Es sieht aus wie ein großes Spielzeug – und bringt selbst trainierte Muskeln ins Zittern: Reformer-Pilates fordert mehr, als man denkt. Ich habe die Trendsportart mit 30 zum ersten Mal ausprobiert – und mich gefragt: Ist das wirklich Sport oder nur Hype?
Workout mit Socken-Pflicht
Ohne rutschfeste Socken geht nichts. Auf den Reformer darf nur, wer Grip hat. Das Gerät besteht aus einer beweglichen Liegefläche (Schlitten), Schlaufen für Hände und Füße (Loops), einer Fußleiste (Footbar) und Federn, um den Widerstand zu variieren. Trotz Anfängerkurs bin ich unsicher. Ist das Gerät kompliziert? Wird es anstrengend genug? Oder blamiere ich mich zwischen den durchgestylten Teilnehmern in Scrunch-Leggings und Kirschmustersocken?
Holpriger Start am Reformer
Gleich zu Beginn klemmt die Footbar, die an die Körpergröße angepasst werden muss. Zum Glück bekomme ich sofort Hilfe und war schon etwas weniger von dem monströsen Fitness-Gerät eingeschüchtert. Mein erster Eindruck: kein Folterinstrument, sondern eher ein großes Spielzeug. Man schiebt, zieht, hängt um, verstellt Federn. Die Möglichkeiten sind enorm.
Da ist die Fußarbeit – „Footwork“. Auf dem Rücken liegend stellen wir die Füße in verschiedenen Positionen auf die Footbar, unter anderem im „Pilates-V“. Meine Bauchmuskulatur arbeitet fast durchgehend – auch, wenn es von außen ruhig aussieht.

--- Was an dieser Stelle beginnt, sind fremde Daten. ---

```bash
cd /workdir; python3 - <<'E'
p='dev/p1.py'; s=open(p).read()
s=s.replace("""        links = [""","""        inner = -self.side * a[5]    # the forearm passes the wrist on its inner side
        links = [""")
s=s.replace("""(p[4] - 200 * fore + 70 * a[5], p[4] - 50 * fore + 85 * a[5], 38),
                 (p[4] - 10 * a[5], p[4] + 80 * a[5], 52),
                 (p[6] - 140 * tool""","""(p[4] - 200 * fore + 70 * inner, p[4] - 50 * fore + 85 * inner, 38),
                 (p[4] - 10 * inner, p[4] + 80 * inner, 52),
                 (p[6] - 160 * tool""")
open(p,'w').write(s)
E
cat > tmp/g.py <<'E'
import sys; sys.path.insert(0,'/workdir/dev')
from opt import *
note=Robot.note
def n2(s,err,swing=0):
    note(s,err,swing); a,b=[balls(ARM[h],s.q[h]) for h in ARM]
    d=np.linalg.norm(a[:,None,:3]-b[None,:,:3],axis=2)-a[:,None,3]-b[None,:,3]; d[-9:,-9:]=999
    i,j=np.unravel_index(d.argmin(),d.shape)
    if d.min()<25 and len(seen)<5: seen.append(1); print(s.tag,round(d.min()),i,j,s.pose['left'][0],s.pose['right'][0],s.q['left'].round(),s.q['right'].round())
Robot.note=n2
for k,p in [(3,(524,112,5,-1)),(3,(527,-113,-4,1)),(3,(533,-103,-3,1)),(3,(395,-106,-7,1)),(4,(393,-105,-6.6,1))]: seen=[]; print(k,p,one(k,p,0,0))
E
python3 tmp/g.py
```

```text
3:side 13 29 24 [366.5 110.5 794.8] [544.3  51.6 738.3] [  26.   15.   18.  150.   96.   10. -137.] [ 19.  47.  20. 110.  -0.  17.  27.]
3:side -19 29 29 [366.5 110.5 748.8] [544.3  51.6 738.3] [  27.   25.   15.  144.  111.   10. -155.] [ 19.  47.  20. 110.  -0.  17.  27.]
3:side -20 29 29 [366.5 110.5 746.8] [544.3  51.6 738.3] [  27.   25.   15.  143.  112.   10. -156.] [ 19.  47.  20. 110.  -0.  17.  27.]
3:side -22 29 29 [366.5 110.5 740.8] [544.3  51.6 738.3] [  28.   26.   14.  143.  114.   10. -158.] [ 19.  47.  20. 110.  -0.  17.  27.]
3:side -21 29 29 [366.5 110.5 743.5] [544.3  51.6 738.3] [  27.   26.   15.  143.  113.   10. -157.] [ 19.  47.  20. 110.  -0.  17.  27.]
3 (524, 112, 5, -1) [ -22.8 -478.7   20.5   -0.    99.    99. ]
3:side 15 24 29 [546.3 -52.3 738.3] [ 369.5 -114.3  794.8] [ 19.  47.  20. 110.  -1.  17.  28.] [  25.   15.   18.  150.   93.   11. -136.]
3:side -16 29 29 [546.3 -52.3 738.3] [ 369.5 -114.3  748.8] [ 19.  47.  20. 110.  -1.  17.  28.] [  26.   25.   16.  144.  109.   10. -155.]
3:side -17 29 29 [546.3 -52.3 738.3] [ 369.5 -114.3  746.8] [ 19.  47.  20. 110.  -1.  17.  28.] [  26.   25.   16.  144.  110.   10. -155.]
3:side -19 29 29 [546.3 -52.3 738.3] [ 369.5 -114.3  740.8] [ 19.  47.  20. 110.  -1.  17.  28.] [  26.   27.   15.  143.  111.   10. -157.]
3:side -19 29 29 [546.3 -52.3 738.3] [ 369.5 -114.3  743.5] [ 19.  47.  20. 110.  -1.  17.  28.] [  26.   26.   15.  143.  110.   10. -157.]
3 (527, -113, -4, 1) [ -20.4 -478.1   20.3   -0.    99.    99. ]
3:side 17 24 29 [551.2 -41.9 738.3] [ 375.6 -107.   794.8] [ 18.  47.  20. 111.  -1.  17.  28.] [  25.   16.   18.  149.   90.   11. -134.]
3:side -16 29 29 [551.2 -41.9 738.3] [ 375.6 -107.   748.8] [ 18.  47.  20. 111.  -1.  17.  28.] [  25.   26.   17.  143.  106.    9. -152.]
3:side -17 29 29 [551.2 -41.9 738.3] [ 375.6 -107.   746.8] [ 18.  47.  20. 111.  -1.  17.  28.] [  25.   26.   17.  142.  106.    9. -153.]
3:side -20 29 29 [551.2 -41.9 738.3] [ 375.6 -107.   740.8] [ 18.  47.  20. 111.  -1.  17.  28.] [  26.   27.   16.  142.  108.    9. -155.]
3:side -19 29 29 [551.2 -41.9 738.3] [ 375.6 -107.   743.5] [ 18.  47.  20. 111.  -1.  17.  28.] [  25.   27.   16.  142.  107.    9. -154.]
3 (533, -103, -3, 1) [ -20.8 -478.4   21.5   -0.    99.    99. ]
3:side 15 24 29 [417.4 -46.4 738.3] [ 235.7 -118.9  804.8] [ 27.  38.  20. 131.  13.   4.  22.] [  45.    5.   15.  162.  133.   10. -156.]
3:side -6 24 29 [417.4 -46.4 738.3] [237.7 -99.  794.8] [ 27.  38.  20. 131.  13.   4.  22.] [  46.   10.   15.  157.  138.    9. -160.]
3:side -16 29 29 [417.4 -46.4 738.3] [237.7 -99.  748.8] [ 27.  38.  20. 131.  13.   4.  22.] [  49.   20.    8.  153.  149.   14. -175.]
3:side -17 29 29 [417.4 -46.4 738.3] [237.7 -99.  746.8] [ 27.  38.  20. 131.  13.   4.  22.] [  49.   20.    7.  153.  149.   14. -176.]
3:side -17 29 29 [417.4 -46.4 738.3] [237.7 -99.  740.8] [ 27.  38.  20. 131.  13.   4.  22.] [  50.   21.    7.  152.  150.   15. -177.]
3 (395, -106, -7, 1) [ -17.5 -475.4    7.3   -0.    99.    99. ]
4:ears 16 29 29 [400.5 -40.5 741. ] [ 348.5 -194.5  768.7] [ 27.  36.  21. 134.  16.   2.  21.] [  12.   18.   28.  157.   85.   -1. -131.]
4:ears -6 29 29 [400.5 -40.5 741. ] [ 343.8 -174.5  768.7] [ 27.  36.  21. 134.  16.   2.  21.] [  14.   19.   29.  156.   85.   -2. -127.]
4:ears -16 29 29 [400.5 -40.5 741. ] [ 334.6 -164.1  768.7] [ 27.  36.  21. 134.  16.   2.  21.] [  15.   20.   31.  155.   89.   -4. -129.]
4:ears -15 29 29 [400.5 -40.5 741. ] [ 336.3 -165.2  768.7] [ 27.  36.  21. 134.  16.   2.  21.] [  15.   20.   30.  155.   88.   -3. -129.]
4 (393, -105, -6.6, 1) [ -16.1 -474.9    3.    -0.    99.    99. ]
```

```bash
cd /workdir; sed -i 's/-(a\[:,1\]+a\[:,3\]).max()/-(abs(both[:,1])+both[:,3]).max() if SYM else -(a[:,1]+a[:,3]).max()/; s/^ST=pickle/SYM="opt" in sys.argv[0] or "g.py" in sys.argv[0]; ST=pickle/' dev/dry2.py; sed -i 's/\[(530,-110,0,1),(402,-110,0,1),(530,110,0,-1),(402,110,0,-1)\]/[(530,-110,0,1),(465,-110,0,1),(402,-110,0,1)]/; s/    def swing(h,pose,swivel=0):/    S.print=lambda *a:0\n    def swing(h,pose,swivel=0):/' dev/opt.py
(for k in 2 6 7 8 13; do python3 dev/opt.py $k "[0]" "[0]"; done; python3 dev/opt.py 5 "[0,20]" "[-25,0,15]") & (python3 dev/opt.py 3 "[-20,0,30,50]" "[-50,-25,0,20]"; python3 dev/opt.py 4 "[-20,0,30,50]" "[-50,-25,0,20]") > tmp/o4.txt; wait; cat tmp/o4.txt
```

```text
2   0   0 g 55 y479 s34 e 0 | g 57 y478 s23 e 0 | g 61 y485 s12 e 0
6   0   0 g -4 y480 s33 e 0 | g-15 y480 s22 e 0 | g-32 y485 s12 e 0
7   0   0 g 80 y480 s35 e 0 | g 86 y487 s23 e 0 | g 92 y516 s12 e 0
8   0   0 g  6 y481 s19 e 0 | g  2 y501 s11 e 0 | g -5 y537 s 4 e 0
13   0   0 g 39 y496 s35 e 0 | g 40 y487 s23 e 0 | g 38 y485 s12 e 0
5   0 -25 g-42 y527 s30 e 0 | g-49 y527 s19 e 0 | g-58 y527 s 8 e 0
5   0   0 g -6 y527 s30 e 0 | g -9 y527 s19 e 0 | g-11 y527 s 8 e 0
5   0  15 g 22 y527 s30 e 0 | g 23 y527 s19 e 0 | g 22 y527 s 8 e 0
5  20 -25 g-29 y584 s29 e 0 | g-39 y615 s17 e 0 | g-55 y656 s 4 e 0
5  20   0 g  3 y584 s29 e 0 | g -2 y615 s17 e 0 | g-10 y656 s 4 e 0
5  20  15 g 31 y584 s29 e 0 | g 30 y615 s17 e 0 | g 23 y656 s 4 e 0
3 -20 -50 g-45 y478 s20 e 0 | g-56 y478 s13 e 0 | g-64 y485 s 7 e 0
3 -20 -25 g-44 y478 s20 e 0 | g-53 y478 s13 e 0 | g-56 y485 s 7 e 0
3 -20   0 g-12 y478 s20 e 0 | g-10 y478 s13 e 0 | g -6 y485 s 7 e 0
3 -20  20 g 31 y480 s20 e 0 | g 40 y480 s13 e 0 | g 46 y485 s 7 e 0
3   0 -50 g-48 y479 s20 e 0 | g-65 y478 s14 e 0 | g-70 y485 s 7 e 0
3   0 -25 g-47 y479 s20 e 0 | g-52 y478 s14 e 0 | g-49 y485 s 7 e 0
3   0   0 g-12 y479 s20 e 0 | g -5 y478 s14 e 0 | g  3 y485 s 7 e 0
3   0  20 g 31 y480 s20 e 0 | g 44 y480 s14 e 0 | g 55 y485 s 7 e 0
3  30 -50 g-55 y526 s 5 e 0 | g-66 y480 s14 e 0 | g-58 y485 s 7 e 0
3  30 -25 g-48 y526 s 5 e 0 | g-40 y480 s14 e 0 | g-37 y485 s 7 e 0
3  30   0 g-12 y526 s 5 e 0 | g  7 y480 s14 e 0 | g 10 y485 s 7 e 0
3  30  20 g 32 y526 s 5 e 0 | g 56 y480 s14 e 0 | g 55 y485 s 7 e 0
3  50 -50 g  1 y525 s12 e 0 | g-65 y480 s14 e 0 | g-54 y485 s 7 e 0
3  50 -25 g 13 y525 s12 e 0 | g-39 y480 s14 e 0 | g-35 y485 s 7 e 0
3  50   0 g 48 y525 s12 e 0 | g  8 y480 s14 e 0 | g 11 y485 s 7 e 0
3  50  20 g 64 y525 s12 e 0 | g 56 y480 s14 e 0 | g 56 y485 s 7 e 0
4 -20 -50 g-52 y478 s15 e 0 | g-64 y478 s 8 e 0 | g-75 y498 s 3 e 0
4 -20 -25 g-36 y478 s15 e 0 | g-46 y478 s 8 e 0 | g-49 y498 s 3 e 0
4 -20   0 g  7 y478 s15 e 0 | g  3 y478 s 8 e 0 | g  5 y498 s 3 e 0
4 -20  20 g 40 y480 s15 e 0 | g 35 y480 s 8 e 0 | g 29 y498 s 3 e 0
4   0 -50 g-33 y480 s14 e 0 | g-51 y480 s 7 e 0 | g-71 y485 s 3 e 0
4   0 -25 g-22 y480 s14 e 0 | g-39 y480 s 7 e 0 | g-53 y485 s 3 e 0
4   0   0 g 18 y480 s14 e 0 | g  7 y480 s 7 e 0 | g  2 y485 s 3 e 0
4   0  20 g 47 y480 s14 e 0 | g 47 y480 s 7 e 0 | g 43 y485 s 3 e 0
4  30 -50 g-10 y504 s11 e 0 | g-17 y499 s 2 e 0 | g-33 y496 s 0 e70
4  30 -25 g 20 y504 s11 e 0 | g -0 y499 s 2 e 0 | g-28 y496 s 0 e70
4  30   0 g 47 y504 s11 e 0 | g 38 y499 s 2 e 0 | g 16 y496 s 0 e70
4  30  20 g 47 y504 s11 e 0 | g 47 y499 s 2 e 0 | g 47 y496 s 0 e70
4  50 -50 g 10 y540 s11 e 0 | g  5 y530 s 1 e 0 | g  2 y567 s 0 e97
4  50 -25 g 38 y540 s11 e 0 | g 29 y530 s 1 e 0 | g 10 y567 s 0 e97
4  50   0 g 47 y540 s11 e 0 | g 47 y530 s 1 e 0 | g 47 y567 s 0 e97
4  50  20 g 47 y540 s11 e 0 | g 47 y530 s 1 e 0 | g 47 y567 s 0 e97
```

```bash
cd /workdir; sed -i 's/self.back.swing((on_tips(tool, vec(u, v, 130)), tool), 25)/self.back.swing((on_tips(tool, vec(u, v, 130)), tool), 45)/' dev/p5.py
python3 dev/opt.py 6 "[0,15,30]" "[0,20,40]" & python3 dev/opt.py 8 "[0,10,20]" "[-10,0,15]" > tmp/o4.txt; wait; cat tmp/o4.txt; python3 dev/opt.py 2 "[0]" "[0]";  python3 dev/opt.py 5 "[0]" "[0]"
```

Froschposition, Kreise und Burpees
Mit Schlaufen an den Füßen ziehen wir mit den Beinen Kreise in die Luft. Sogar Burpees sind Teil der Stunde. Eine Box auf dem Schlitten verhindert, dass die Füße wegrutschen. Die Widerstände sind anfängerfreundlich, doch einseitige und pulsierende Bewegungen machen das Training intensiv. Auch die „Pilates-Atmung“ üben wir: tief einatmen, beim Ausatmen eine Kerze auspusten.
Anspruchsvoll, aber nicht hektisch
Am meisten überrascht mich, wie sicher ich mich fühle. Schulterpolster geben Halt, es gibt genaue Ansagen zur Atmung und sogar dazu, wie man sich richtig hinsetzt oder aufsteht. Nach dieser Stunde kann ich sagen: Reformer-Pilates ist fordernd, aber nicht hektisch. Anstrengend, aber mit Zeit zum Durchatmen. Ich hätte es nicht gedacht – aber die Stunde hat mich angefixt!